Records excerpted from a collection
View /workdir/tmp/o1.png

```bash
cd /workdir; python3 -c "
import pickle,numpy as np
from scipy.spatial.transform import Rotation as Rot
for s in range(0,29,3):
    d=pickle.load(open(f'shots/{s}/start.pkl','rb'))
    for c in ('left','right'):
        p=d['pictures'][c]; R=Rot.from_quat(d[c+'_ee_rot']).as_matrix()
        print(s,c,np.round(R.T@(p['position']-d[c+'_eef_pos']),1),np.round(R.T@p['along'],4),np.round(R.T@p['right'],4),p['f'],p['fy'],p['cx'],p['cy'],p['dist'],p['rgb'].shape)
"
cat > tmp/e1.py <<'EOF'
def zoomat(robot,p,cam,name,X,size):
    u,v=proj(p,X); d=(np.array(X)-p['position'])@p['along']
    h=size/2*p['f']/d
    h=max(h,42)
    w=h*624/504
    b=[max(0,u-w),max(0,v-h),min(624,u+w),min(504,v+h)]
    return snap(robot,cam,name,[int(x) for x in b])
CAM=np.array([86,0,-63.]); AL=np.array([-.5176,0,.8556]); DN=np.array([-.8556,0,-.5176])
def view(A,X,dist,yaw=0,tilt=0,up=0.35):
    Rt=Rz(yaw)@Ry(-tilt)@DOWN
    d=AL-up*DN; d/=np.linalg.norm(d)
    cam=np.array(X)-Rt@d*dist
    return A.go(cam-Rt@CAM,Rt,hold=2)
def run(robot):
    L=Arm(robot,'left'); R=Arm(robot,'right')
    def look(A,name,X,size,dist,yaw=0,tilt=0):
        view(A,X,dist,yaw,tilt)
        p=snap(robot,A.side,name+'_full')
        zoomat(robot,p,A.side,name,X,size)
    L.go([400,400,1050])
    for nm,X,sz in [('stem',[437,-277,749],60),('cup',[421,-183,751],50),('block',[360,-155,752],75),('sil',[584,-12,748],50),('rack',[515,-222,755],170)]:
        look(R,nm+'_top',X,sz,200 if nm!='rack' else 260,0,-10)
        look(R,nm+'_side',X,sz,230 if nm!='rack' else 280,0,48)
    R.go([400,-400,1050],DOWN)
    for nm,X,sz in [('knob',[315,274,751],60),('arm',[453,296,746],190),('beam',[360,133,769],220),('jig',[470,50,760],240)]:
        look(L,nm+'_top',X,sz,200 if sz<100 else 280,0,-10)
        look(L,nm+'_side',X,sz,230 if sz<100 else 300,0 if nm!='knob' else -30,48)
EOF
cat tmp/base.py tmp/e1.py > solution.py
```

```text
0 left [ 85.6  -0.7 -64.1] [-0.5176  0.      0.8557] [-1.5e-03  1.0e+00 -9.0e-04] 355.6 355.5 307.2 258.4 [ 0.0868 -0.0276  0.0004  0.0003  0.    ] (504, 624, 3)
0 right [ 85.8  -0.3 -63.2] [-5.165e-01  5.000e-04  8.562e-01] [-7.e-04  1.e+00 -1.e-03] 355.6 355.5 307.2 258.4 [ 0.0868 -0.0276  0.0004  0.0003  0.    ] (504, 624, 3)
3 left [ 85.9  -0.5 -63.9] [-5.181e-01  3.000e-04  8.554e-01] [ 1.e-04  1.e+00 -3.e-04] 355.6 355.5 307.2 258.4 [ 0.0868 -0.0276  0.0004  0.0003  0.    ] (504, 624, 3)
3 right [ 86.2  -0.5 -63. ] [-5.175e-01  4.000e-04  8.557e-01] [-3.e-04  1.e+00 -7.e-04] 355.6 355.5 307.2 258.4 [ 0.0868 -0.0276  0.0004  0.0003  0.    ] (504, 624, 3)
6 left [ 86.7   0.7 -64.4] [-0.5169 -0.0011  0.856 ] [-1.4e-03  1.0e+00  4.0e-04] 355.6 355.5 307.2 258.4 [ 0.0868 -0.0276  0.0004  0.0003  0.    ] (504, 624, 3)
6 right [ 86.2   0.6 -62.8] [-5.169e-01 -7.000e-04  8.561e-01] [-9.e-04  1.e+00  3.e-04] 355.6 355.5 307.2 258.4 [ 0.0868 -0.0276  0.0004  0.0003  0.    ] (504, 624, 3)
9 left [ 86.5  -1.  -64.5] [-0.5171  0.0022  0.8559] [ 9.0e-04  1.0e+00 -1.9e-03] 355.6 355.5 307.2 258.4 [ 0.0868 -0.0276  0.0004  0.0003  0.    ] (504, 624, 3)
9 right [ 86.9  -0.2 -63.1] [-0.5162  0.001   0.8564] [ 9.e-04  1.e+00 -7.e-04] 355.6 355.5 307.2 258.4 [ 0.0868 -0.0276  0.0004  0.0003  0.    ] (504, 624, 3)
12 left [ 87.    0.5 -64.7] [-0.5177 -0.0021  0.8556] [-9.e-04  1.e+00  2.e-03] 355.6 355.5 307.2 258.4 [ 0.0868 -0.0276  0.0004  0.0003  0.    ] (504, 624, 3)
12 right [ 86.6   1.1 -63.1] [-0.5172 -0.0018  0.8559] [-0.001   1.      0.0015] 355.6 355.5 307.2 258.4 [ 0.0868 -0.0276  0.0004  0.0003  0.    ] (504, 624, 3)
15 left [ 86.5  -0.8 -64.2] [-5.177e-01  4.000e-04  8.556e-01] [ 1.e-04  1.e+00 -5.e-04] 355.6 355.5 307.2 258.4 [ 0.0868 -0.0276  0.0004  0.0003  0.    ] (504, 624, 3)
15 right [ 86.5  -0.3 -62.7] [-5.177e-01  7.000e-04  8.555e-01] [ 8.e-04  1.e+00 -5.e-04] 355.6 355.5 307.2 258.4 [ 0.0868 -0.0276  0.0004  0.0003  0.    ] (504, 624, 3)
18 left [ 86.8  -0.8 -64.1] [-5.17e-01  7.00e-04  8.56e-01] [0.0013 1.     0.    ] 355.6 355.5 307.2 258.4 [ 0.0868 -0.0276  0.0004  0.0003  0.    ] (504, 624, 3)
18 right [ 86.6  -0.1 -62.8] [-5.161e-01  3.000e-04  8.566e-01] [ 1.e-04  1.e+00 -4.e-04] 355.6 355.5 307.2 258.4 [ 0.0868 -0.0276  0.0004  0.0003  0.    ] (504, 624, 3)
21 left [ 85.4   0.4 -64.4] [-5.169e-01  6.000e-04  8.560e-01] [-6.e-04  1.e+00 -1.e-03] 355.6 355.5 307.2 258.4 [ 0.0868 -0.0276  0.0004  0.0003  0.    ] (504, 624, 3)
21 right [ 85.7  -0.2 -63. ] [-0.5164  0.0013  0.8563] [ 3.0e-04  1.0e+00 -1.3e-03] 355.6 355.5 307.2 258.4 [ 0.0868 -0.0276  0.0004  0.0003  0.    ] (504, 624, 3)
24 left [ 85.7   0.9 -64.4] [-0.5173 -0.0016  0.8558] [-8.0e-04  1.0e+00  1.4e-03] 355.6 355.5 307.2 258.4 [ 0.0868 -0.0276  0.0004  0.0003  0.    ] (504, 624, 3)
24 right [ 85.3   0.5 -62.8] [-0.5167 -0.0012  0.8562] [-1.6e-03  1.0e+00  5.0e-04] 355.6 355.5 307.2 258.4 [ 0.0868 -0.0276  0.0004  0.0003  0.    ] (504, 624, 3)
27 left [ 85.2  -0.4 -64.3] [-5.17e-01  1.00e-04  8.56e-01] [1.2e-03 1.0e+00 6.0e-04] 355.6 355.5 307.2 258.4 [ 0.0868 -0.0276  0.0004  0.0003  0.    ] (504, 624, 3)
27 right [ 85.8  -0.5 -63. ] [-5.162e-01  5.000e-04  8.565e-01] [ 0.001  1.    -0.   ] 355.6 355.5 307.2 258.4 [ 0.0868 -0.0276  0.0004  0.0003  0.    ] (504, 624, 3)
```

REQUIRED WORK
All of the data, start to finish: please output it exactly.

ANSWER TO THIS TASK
View /workdir/tmp/o1.png

```bash
cd /workdir; python3 -c "
import pickle,numpy as np
from scipy.spatial.transform import Rotation as Rot
for s in range(0,29,3):
    d=pickle.load(open(f'shots/{s}/start.pkl','rb'))
    for c in ('left','right'):
        p=d['pictures'][c]; R=Rot.from_quat(d[c+'_ee_rot']).as_matrix()
        print(s,c,np.round(R.T@(p['position']-d[c+'_eef_pos']),1),np.round(R.T@p['along'],4),np.round(R.T@p['right'],4),p['f'],p['fy'],p['cx'],p['cy'],p['dist'],p['rgb'].shape)
"
cat > tmp/e1.py <<'EOF'
def zoomat(robot,p,cam,name,X,size):
    u,v=proj(p,X); d=(np.array(X)-p['position'])@p['along']
    h=size/2*p['f']/d
    h=max(h,42)
    w=h*624/504
    b=[max(0,u-w),max(0,v-h),min(624,u+w),min(504,v+h)]
    return snap(robot,cam,name,[int(x) for x in b])
CAM=np.array([86,0,-63.]); AL=np.array([-.5176,0,.8556]); DN=np.array([-.8556,0,-.5176])
def view(A,X,dist,yaw=0,tilt=0,up=0.35):
    Rt=Rz(yaw)@Ry(-tilt)@DOWN
    d=AL-up*DN; d/=np.linalg.norm(d)
    cam=np.array(X)-Rt@d*dist
    return A.go(cam-Rt@CAM,Rt,hold=2)
def run(robot):
    L=Arm(robot,'left'); R=Arm(robot,'right')
    def look(A,name,X,size,dist,yaw=0,tilt=0):
        view(A,X,dist,yaw,tilt)
        p=snap(robot,A.side,name+'_full')
        zoomat(robot,p,A.side,name,X,size)
    L.go([400,400,1050])
    for nm,X,sz in [('stem',[437,-277,749],60),('cup',[421,-183,751],50),('block',[360,-155,752],75),('sil',[584,-12,748],50),('rack',[515,-222,755],170)]:
        look(R,nm+'_top',X,sz,200 if nm!='rack' else 260,0,-10)
        look(R,nm+'_side',X,sz,230 if nm!='rack' else 280,0,48)
    R.go([400,-400,1050],DOWN)
    for nm,X,sz in [('knob',[315,274,751],60),('arm',[453,296,746],190),('beam',[360,133,769],220),('jig',[470,50,760],240)]:
        look(L,nm+'_top',X,sz,200 if sz<100 else 280,0,-10)
        look(L,nm+'_side',X,sz,230 if sz<100 else 300,0 if nm!='knob' else -30,48)
EOF
cat tmp/base.py tmp/e1.py > solution.py
```

```text
0 left [ 85.6  -0.7 -64.1] [-0.5176  0.      0.8557] [-1.5e-03  1.0e+00 -9.0e-04] 355.6 355.5 307.2 258.4 [ 0.0868 -0.0276  0.0004  0.0003  0.    ] (504, 624, 3)
0 right [ 85.8  -0.3 -63.2] [-5.165e-01  5.000e-04  8.562e-01] [-7.e-04  1.e+00 -1.e-03] 355.6 355.5 307.2 258.4 [ 0.0868 -0.0276  0.0004  0.0003  0.    ] (504, 624, 3)
3 left [ 85.9  -0.5 -63.9] [-5.181e-01  3.000e-04  8.554e-01] [ 1.e-04  1.e+00 -3.e-04] 355.6 355.5 307.2 258.4 [ 0.0868 -0.0276  0.0004  0.0003  0.    ] (504, 624, 3)
3 right [ 86.2  -0.5 -63. ] [-5.175e-01  4.000e-04  8.557e-01] [-3.e-04  1.e+00 -7.e-04] 355.6 355.5 307.2 258.4 [ 0.0868 -0.0276  0.0004  0.0003  0.    ] (504, 624, 3)
6 left [ 86.7   0.7 -64.4] [-0.5169 -0.0011  0.856 ] [-1.4e-03  1.0e+00  4.0e-04] 355.6 355.5 307.2 258.4 [ 0.0868 -0.0276  0.0004  0.0003  0.    ] (504, 624, 3)
6 right [ 86.2   0.6 -62.8] [-5.169e-01 -7.000e-04  8.561e-01] [-9.e-04  1.e+00  3.e-04] 355.6 355.5 307.2 258.4 [ 0.0868 -0.0276  0.0004  0.0003  0.    ] (504, 624, 3)
9 left [ 86.5  -1.  -64.5] [-0.5171  0.0022  0.8559] [ 9.0e-04  1.0e+00 -1.9e-03] 355.6 355.5 307.2 258.4 [ 0.0868 -0.0276  0.0004  0.0003  0.    ] (504, 624, 3)
9 right [ 86.9  -0.2 -63.1] [-0.5162  0.001   0.8564] [ 9.e-04  1.e+00 -7.e-04] 355.6 355.5 307.2 258.4 [ 0.0868 -0.0276  0.0004  0.0003  0.    ] (504, 624, 3)
12 left [ 87.    0.5 -64.7] [-0.5177 -0.0021  0.8556] [-9.e-04  1.e+00  2.e-03] 355.6 355.5 307.2 258.4 [ 0.0868 -0.0276  0.0004  0.0003  0.    ] (504, 624, 3)
12 right [ 86.6   1.1 -63.1] [-0.5172 -0.0018  0.8559] [-0.001   1.      0.0015] 355.6 355.5 307.2 258.4 [ 0.0868 -0.0276  0.0004  0.0003  0.    ] (504, 624, 3)
15 left [ 86.5  -0.8 -64.2] [-5.177e-01  4.000e-04  8.556e-01] [ 1.e-04  1.e+00 -5.e-04] 355.6 355.5 307.2 258.4 [ 0.0868 -0.0276  0.0004  0.0003  0.    ] (504, 624, 3)
15 right [ 86.5  -0.3 -62.7] [-5.177e-01  7.000e-04  8.555e-01] [ 8.e-04  1.e+00 -5.e-04] 355.6 355.5 307.2 258.4 [ 0.0868 -0.0276  0.0004  0.0003  0.    ] (504, 624, 3)
18 left [ 86.8  -0.8 -64.1] [-5.17e-01  7.00e-04  8.56e-01] [0.0013 1.     0.    ] 355.6 355.5 307.2 258.4 [ 0.0868 -0.0276  0.0004  0.0003  0.    ] (504, 624, 3)
18 right [ 86.6  -0.1 -62.8] [-5.161e-01  3.000e-04  8.566e-01] [ 1.e-04  1.e+00 -4.e-04] 355.6 355.5 307.2 258.4 [ 0.0868 -0.0276  0.0004  0.0003  0.    ] (504, 624, 3)
21 left [ 85.4   0.4 -64.4] [-5.169e-01  6.000e-04  8.560e-01] [-6.e-04  1.e+00 -1.e-03] 355.6 355.5 307.2 258.4 [ 0.0868 -0.0276  0.0004  0.0003  0.    ] (504, 624, 3)
21 right [ 85.7  -0.2 -63. ] [-0.5164  0.0013  0.8563] [ 3.0e-04  1.0e+00 -1.3e-03] 355.6 355.5 307.2 258.4 [ 0.0868 -0.0276  0.0004  0.0003  0.    ] (504, 624, 3)
24 left [ 85.7   0.9 -64.4] [-0.5173 -0.0016  0.8558] [-8.0e-04  1.0e+00  1.4e-03] 355.6 355.5 307.2 258.4 [ 0.0868 -0.0276  0.0004  0.0003  0.    ] (504, 624, 3)
24 right [ 85.3   0.5 -62.8] [-0.5167 -0.0012  0.8562] [-1.6e-03  1.0e+00  5.0e-04] 355.6 355.5 307.2 258.4 [ 0.0868 -0.0276  0.0004  0.0003  0.    ] (504, 624, 3)
27 left [ 85.2  -0.4 -64.3] [-5.17e-01  1.00e-04  8.56e-01] [1.2e-03 1.0e+00 6.0e-04] 355.6 355.5 307.2 258.4 [ 0.0868 -0.0276  0.0004  0.0003  0.    ] (504, 624, 3)
27 right [ 85.8  -0.5 -63. ] [-5.162e-01  5.000e-04  8.565e-01] [ 0.001  1.    -0.   ] 355.6 355.5 307.2 258.4 [ 0.0868 -0.0276  0.0004  0.0003  0.    ] (504, 624, 3)
```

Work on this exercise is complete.